The register sometimes includes a note on young carer(s) in the class but teachers don’t always look at it.  They are not always aware of carer support policies.

Lack of support/ difficulties at school: some teachers are sympathetic and helpful, others are ‘not on the same page’ and don’t understand, e.g. things like depression.  Lack of school support can add to young carers’ problems.  At GCSE stage schools are target driven and unsupportive, e.g. refusing extensions to assignment deadlines.  Other children can be nasty/undermining and bullies bring down self-esteem.  Schools should raise awareness of carers’ issues.

There is a lack of information in schools on young carers (e.g. the only information is a leaflet on the school notice board).

There is less support at college.

Friends can help but young carers don’t always feel able to tell them.  Caring for someone with a mental disability is harder to talk about.

§  Health and social care professionals

There was much less discussion about support from health and social care professionals, possibly reflecting the young carers’ lack of experience of receiving this kind of support.  Comments included:

There is no support from healthcare professional or social workers.  GPs are sometimes unsympathetic.  Young carers sometimes underplay their caring role to GPs.

Other young carers had received support from District Nurses, doctors, therapists, support workers and professionals attending to care for person.  Some had found counsellors and support groups helpful, others had benefitted from mindfulness and therapy.  Other sources of help included a support charity (Ty Gobaith), youth groups.

Things aren’t improving quickly enough.

§  Family, friends, other young carers

Young carers identified the following sources of help: friends, other young carers, family, pets. 

3.   Additional support which would be helpful

The groups discussed what further support is needed.

§  Raise awareness of the work of young carers and its impact on them.

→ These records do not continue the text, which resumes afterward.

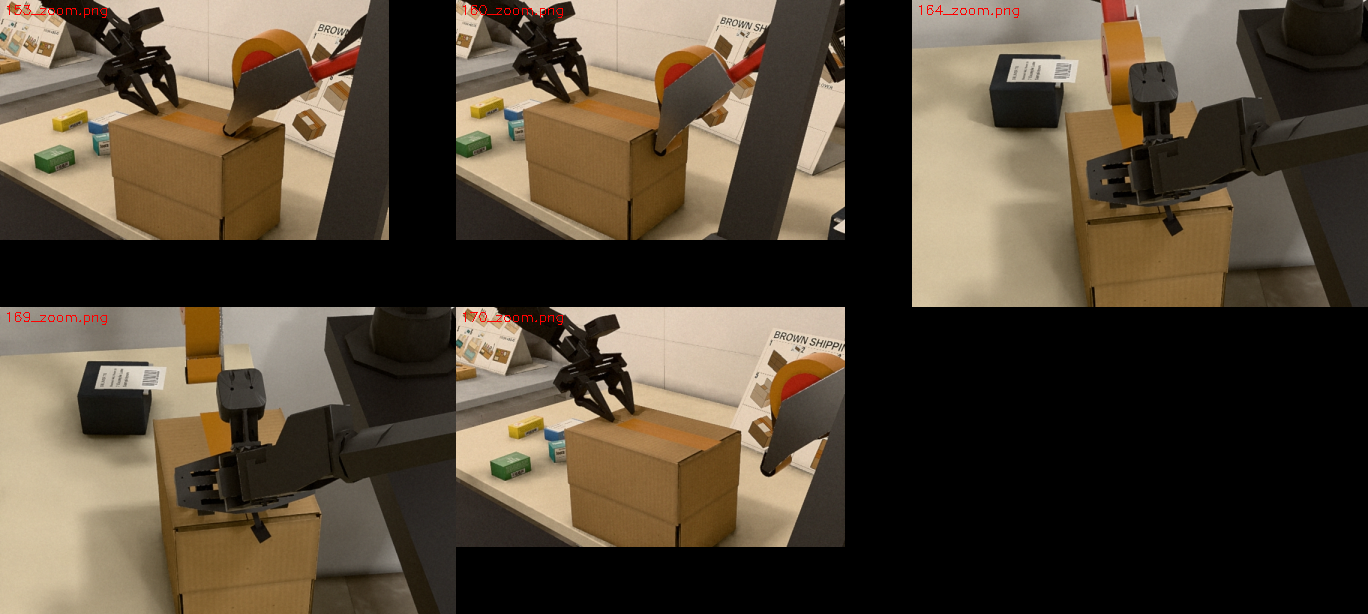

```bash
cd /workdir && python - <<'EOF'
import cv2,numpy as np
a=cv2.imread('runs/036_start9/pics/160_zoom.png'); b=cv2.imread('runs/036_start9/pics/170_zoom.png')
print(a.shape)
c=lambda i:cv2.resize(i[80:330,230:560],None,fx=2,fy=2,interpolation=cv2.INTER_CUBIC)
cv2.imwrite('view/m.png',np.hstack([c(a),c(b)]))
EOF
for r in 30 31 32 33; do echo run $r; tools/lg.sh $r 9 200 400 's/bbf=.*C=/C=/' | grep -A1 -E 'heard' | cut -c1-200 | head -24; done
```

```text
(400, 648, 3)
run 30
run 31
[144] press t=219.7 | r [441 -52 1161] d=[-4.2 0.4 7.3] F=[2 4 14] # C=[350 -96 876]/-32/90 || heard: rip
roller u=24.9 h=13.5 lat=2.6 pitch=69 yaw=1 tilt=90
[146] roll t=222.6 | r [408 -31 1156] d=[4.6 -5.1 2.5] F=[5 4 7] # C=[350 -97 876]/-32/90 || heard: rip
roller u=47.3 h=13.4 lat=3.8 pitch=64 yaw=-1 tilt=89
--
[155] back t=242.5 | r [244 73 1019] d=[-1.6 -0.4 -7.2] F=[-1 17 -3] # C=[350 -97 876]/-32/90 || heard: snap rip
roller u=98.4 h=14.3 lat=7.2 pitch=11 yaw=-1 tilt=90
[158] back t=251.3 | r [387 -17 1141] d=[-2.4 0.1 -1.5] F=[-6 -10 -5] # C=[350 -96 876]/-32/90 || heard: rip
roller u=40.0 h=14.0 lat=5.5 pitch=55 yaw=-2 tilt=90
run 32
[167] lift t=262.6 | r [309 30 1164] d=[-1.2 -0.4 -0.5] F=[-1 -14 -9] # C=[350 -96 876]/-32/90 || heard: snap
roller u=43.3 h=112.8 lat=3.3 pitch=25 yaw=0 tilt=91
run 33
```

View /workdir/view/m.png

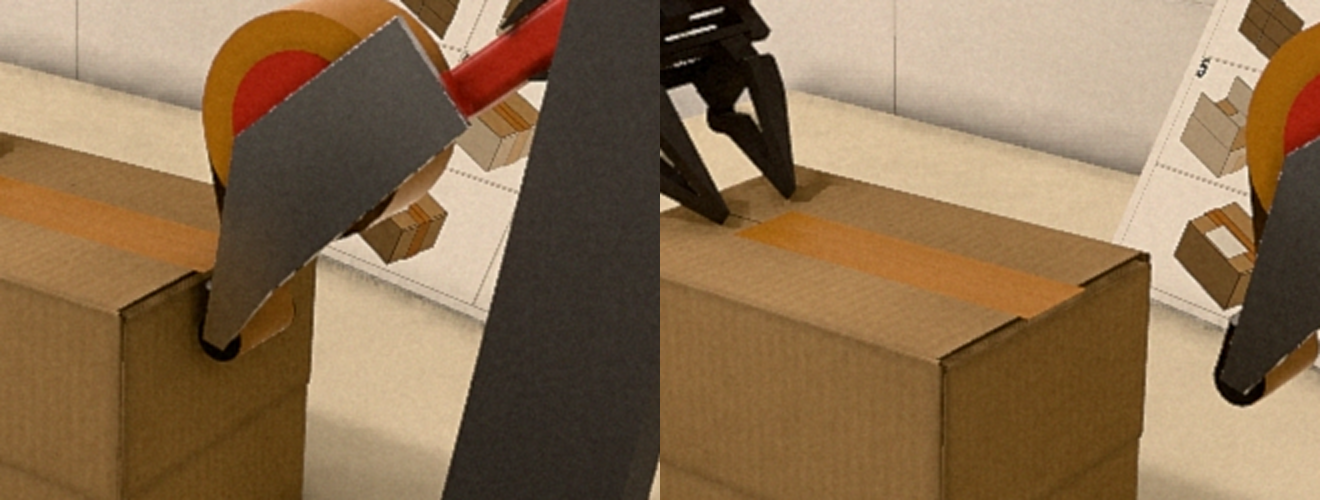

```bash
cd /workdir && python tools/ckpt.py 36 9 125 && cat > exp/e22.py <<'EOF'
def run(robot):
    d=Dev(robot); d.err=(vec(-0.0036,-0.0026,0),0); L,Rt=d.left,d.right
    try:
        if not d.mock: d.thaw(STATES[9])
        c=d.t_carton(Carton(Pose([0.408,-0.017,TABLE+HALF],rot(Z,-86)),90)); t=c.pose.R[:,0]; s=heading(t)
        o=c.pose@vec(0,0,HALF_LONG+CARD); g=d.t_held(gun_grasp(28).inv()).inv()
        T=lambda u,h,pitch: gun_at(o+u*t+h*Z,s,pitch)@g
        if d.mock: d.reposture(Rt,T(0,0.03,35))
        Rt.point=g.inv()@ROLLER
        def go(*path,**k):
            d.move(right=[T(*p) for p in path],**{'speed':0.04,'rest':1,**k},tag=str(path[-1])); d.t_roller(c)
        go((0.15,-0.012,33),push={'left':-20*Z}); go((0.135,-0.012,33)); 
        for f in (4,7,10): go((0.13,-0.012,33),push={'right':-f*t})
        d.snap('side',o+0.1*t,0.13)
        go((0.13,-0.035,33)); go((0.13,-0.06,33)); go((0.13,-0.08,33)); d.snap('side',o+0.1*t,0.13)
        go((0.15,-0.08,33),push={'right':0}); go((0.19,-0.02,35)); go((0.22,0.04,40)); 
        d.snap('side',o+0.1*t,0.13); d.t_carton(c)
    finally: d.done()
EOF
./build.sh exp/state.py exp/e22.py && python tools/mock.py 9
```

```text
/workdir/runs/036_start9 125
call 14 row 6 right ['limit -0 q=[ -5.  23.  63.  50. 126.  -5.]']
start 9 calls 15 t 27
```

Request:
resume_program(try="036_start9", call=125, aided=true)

All groups emphasised the importance of this issue.

§  Raise awareness in the Assembly.

§  Better support at school and better awareness amongst teachers of the needs of young carers.

§  More young carers’ support groups and more resources for them. Transport to carers’ groups. Discounted travel.

§  Social services carers’ assessments.  Four out of seven young carers had received an assessment.  Two didn’t know they existed.

§  Training in manual handling

§  Greater acknowledgement of the knowledge and skills young carers have.  Sometimes health professionals ‘take over’.  Young carers should be able to collect prescriptions.

§  ID cards for all young carers.

§  More and appropriate/suitable/helpful respite.

§  Social media – mixed benefits – provides contact with other young carers groups/organisations, friends, but there is also a risk of bullying. 

§  A voice.



[1] Makaton is a form of sign language for people with limited speech.